In case you haven’t heard, Ruth McKinnie Braun, education editor for San Diego News Network and a longtime reporter for the Union-Tribune, passed away this week after being diagnosed with a rare form of lymphoma. She was an extraordinarily passionate person about schools and kids. I only got to meet her in person once, but I’ll always remember her exhorting me to look more and look deeper.

Braun had survived an earlier bout with breast cancer years ago. Earlier this summer, she wrote on her blog about what it was like to leave the oncologist with a clean bill of health. Her words are especially poignant now:

[M]y annual visit still brings me back to a quiet place inside myself where I ponder what could have been and how lucky I am to be here. … In years past, this calm thankfulness that comes over me as I wait would linger for weeks, even months. Today, I confess, it was short lived. I drove the final carpool of the school year from my daughter’s high school. Traffic was a bear and one of the girls was late. The everyday life of being a mom. Isn’t it grand?

I’ll miss her, and I know all of San Diego will, too.
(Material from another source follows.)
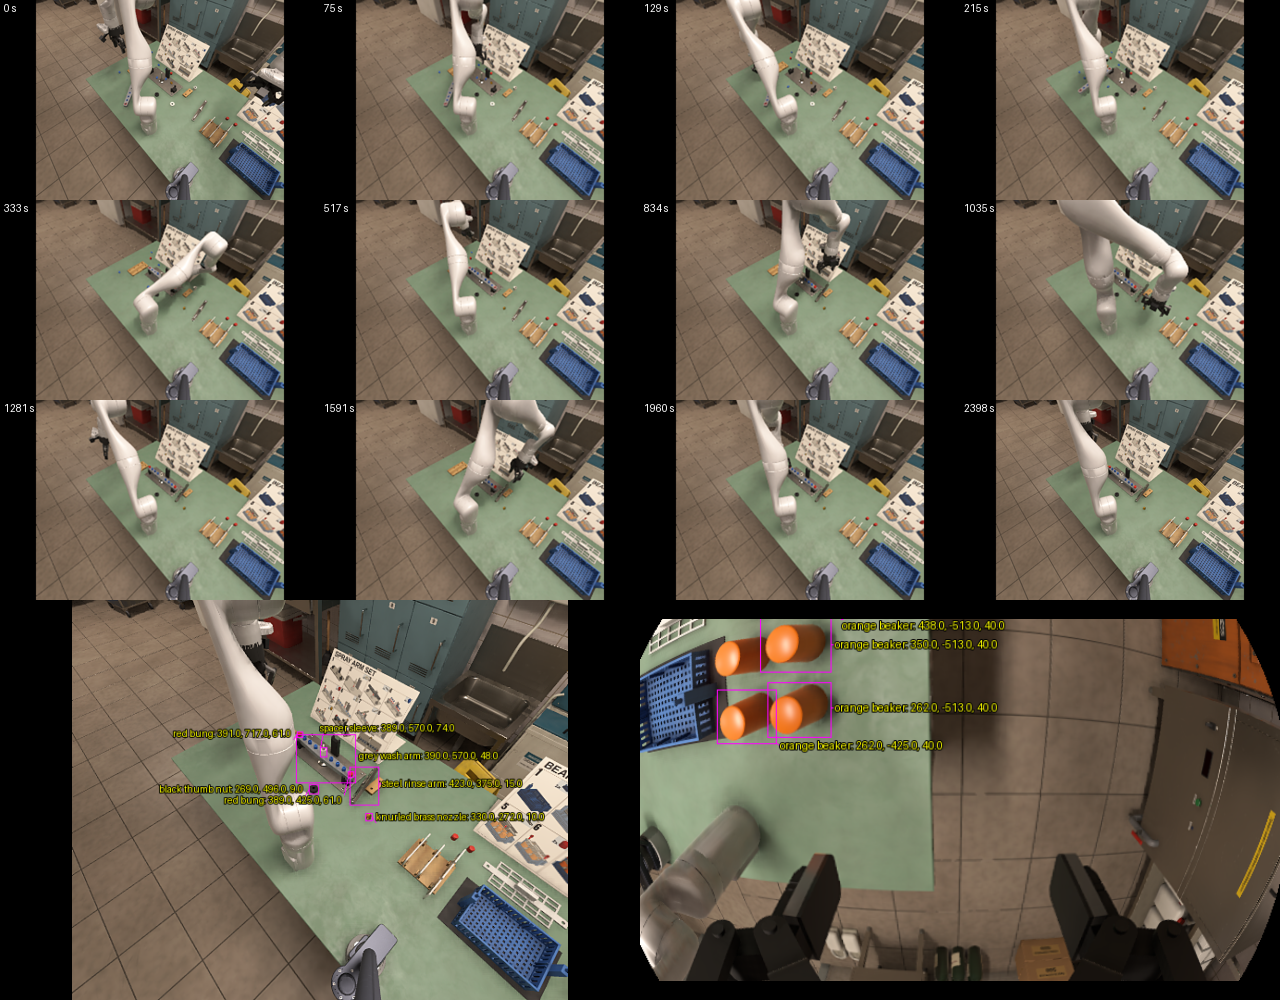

  • We zero in on an unusual attempt to use methods for gifted children with students of all levels, starting at a younger age, at a handful of San Diego Unified schools. The first to test the waters is Cabrillo Elementary in Point Loma. It is part of a wider shift toward plucking the strategies that were once confined to classes for the gifted to mainstream classrooms.
  • The North County Times reports that an Oceanside principal has been charged with grand theft, and it seems to be related to parent fundraising at the school. And things just don’t seem to be coming up roses up north: The only high school in the Fallbrook Union High School District is in hot water under No Child Left Behind standards for improvement in test scores.
  • Educators are planning to open a specialized private school for students with learning disabilities, the Union-Tribune reports in brief. They are meeting in La Jolla on Wednesday to talk about it.
  • Hector Tobar at the Los Angeles Times writes about a weekend language school meant to help bilingual children keep their first language — in this case Spanish. One of my favorite details? The teachers tell the kids that a teddy bear in the classroom can only speak Spanish to encourage them to speak their first language, instead of immediately switching to English.
  • This is a little old, but better late than never. USA Today reports that a Cheyenne tribe is suing its school district over a new dress code because many families can’t afford the new uniforms and their children are being punished for not showing up with the right clothes. I know at least one mom who is aggravated about school fees and other costs here — have you heard of other examples? Shoot me an e-mail at emily.alpert@voiceofsandiego.org.
  • Longtime educator and professor Larry Cuban blogs on the difference between “sprinter” and “marathoner” superintendents, using San Diego as a case study. Sprinters believe “that low test scores and achievement gaps between whites and minorities are due in large part to reluctant (or inept) district bureaucrats, recalcitrant principals, and knuckle-dragging union leaders defending contracts that protect lousy teachers from pay-for-performance incentives,” Cuban blogs. He adds, “What undercuts sprinter-driven reforms in these arenas is the simple fact that fast-moving CEOs fast-track their solutions to these problems, get spent from there exertions or create too much turmoil, and soon exit leaving the debris of their reforms next to the skid marks in the parking lot.”
  • Forty-eight states are trying to hash out a common understanding of what classes and subjects a teen needs to master to be ready for college or a career, Education Week and the Washington Post report. That sounds wonky, but this is really a battle over what all kids should know. The author of one math textbook complains, “What’s missing is this whole notion of literacy and citizenship and solving problems you see in life, rather than just mathematical problems.”
  • And this is just heartbreaking: Teens in a poor, segregated South African township rioted last year because their teacher chronically failed to show up for class. The New York Times reports that the violent episode reflects a larger problem: the outright failure of schools for black children in South Africa, even after apartheid has been wiped away. “If you’re in a township school, you don’t have much chance,” one scholar complains.